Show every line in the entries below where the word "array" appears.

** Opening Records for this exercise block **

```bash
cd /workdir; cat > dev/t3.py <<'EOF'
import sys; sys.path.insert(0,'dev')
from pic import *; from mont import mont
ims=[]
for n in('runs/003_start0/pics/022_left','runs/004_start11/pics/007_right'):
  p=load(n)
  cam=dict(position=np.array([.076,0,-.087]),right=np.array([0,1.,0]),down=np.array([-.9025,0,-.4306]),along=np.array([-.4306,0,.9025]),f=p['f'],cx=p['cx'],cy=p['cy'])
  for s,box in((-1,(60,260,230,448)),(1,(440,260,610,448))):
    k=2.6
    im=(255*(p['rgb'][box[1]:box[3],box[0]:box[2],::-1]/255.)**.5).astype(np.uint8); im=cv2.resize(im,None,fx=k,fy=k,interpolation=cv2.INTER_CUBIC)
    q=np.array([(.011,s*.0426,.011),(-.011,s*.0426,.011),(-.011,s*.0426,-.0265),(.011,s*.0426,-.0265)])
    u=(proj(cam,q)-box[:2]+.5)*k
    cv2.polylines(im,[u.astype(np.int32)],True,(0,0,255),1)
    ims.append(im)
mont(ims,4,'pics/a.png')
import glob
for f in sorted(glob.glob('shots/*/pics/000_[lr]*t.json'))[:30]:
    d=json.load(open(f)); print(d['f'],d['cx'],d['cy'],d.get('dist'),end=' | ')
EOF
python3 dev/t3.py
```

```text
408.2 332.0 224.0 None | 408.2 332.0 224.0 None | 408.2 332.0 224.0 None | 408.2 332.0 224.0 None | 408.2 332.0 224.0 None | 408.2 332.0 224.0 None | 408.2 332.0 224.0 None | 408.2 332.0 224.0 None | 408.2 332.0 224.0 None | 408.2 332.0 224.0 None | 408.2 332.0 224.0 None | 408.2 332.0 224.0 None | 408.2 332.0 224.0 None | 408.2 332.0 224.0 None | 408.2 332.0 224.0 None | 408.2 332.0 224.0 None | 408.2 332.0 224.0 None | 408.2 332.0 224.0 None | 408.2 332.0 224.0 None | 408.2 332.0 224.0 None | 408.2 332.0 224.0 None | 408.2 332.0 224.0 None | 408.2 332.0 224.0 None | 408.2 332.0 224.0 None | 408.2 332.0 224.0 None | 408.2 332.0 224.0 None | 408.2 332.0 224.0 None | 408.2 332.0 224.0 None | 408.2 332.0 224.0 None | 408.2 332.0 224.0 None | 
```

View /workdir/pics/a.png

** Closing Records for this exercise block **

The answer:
  cam=dict(position=np.array([.076,0,-.087]),right=np.array([0,1.,0]),down=np.array([-.9025,0,-.4306]),along=np.array([-.4306,0,.9025]),f=p['f'],cx=p['cx'],cy=p['cy'])
    q=np.array([(.011,s*.0426,.011),(-.011,s*.0426,.011),(-.011,s*.0426,-.0265),(.011,s*.0426,-.0265)])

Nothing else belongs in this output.